Plenty of window management apps and tools available. Rectangle, for example.
> I hate how there end up so many icons in the menu bar which are entirely unhelpful.
The only ones I cannot seem to be able to remove trivially are the clock and the Control Center. Solved in mere seconds by typing "menu bar" into the System Settings search. You could literally even just hold cmd and drag almost any icon out of the bar. Not to mention any of the more involved menu bar customization apps and tools.
Why does it seem like such "macOS bad Linux good" comments always compare the default macOS experience to a personalized Linux environment?
Why does an out-of-the-box Mac have to fulfill the same requirements we spent hours configuring for on a Linux machine?
Where does the capability or mindset to install a tool disappear when we move from Linux to macOS?
I think part of the problem is due to Mac and Apple have traditionally sold itself as intuitive and easy-to-use out of the box. People buy a Mac because they've been told that they don't have to spend hours configuring it. Hell Apple built a whole ad campaign around how the Mac is so much easier and more intuitive to use than Windows computers. However truth is that if you're coming from Linux or Windows, a lot of MacOS is incredibly unintuitive and weird out of the box.
I am just curious where all the willingness to tinker and solve problems appears to disappear when we move to macOS.
Windows spying on you? Oh, let's install this tool X and change a whole bunch of registry settings to prevent that.
App windows behaving annoyingly on Linux? Oh, let's just switch to a completely different desktop environment/window manager or what have you.
Too many icons in the menu bar on macOS? Yeah, I'm returning this machine. :)
Pretty much all of their complaints are addressed out of the box by most of the major desktop environments. Install whatever popular distro of your choice and you can trivially put two windows side-by-side like you can on Windows.
I'm not, I'm comparing to an unmodified, standard config Gnome or Plasma.
I also use Sway, and I'm pretty sure I've spent less time customizing/configuring it than my Mac.
Because the "Linux bad macOS good" comments say things like the parent:
> Linux may be fine if you like tinkering
Are you now saying macOS requires tinkering too?

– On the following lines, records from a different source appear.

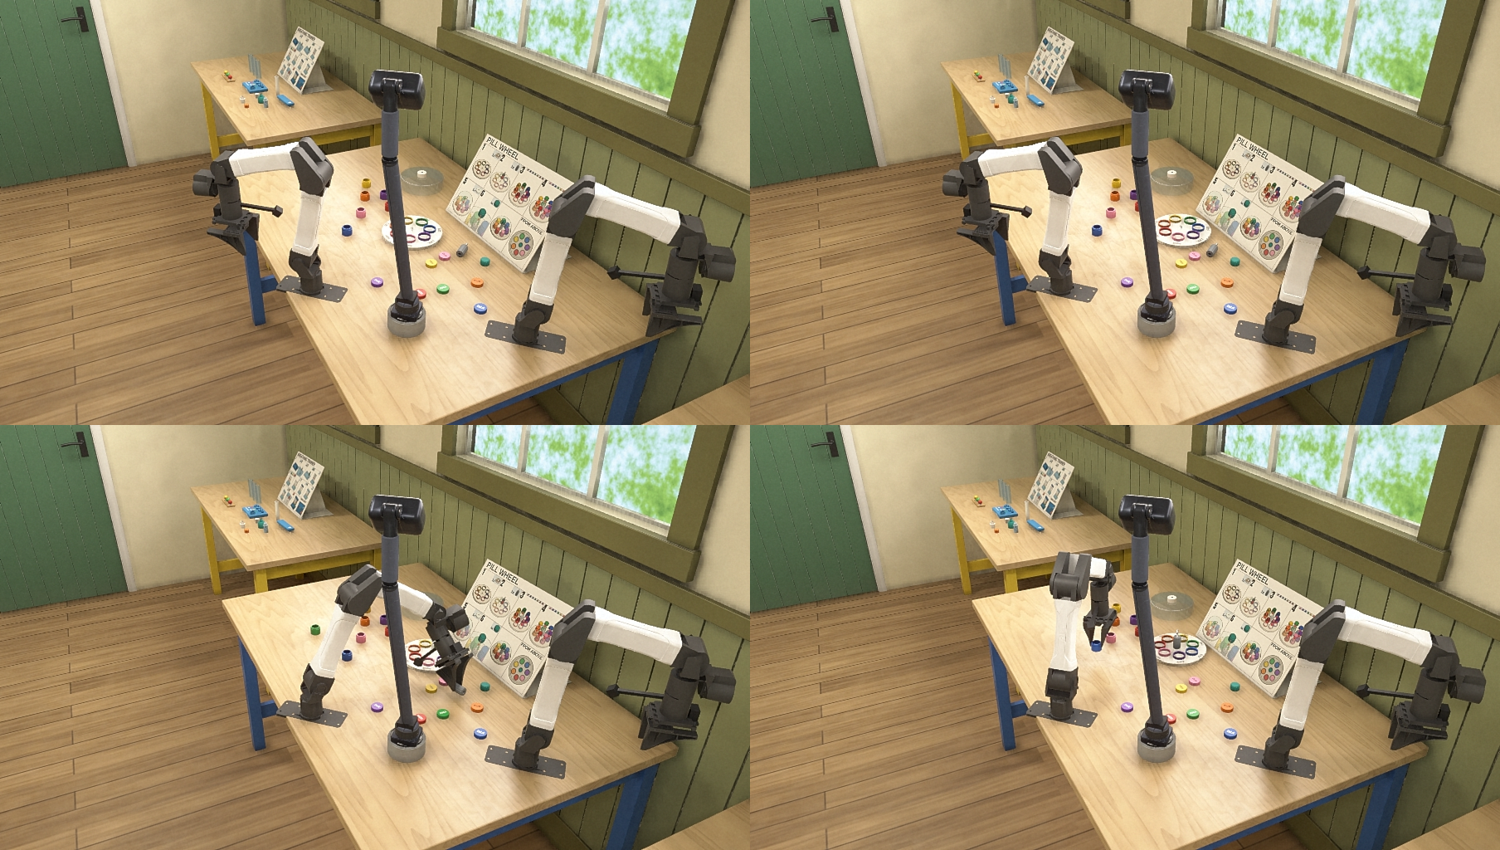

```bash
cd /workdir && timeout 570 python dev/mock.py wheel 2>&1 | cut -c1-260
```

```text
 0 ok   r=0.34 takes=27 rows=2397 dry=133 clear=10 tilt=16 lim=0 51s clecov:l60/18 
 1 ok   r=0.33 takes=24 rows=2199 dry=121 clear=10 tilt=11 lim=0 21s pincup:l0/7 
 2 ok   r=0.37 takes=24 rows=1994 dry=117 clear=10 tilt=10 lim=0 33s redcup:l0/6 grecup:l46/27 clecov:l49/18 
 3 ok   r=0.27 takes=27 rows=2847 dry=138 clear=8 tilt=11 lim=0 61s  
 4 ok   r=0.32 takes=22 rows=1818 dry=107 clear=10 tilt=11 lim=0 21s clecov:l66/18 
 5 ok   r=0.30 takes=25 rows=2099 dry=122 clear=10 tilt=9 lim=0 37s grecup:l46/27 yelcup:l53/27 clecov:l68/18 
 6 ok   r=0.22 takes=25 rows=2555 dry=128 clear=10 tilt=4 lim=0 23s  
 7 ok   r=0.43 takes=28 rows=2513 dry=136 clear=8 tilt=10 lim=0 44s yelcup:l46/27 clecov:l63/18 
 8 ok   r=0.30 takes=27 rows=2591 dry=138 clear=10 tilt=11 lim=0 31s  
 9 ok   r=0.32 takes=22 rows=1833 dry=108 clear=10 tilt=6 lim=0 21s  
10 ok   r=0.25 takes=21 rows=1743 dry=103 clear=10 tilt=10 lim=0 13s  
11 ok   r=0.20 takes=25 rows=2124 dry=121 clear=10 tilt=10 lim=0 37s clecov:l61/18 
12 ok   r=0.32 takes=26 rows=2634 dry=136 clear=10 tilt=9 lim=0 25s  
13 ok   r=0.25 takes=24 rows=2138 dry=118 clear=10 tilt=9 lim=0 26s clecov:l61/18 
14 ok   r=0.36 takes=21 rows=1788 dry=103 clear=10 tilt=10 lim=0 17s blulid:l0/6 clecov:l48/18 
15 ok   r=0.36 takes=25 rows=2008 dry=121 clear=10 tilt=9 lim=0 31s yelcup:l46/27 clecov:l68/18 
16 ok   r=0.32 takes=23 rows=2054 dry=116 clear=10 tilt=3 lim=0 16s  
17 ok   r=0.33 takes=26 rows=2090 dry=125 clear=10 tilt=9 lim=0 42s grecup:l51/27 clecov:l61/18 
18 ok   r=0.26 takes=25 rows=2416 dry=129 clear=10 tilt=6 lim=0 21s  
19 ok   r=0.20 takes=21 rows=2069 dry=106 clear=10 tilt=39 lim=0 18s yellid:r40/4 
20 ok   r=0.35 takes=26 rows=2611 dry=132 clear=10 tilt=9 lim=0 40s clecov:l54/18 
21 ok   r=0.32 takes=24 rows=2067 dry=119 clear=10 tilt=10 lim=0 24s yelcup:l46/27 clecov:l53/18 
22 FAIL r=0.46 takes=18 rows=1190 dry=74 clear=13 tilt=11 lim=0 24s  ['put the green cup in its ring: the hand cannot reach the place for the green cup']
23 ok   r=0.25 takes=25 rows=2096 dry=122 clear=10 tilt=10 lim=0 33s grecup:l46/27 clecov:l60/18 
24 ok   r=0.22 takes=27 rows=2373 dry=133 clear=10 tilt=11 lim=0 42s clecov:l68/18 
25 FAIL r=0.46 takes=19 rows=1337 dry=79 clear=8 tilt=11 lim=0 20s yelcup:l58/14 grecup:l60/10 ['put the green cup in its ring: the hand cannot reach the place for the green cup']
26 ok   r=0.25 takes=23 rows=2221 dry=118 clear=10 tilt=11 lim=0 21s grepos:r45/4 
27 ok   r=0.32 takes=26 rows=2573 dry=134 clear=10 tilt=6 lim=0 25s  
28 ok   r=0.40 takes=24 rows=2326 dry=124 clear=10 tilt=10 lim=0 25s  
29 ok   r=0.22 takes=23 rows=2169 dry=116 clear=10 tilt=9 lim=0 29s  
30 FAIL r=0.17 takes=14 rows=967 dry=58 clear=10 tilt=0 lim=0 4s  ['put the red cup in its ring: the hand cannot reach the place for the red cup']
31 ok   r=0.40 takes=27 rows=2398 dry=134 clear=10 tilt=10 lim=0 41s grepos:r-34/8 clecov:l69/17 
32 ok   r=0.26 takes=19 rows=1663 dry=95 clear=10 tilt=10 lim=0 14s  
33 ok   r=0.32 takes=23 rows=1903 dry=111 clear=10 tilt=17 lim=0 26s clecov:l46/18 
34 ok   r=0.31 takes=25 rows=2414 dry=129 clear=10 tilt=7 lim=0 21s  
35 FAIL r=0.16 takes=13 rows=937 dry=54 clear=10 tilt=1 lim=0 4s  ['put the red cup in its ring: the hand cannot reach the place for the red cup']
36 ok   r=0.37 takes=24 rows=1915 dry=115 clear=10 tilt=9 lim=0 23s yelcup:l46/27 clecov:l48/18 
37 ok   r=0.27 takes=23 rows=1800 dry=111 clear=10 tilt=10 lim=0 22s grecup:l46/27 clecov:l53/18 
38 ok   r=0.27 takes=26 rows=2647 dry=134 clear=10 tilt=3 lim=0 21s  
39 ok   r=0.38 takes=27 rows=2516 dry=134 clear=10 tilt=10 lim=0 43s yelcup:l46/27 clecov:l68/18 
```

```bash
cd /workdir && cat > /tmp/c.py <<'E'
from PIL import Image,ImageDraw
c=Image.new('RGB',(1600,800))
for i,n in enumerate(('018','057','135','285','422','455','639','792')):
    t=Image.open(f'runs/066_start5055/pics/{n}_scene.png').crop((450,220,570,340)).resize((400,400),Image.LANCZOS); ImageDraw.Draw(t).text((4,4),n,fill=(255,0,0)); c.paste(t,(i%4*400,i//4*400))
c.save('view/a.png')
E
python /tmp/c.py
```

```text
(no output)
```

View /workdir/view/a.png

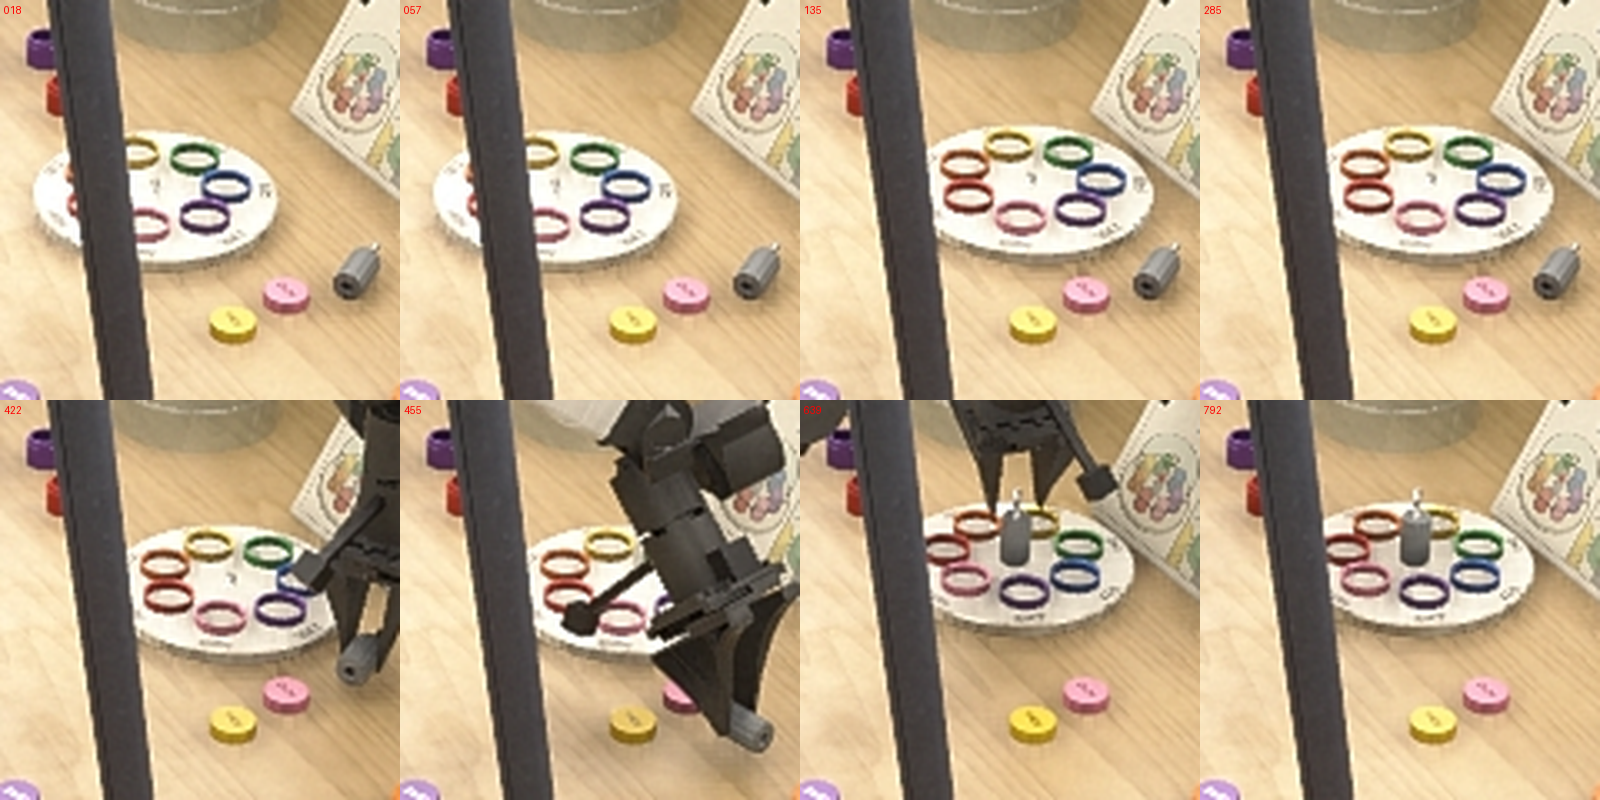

The "windows should be grouped in terms of the applications" does not make sense to me AT ALL.
Most work is done on a project basis, which crosses application boundaries quite readily. E.g., one project might involve having an open Android Studio project, a PDF with documentation, a browser window and a note pad. "Cmd-tabbing", though, brings up the next window of the same application that I am currently on. Viewing a PDF with preview, this will bring up some random image most of the time? (Luckily this is fixed by AltTab)
No solutions for the dock from me though. Personally I hate how the dock can randomly move between two monitors if you just happen to drag a file through the area where the dock COULD go on your second screen.
Additionally, things I hate and have not been able to fix: how if you close a window of a specific application in MacOS, it moves another window of that same application forward (similar to the Cmd+Tab behaviour) and if you click on an application in the Dock, it brings forward ALL windows of that application (whereas I would expect only the most recently used one).
There is Rectangle which is free and open source.
Also there is Touch-Tab (disclaimer: I'm the developer) to switch apps with 3-finger swipe left/right.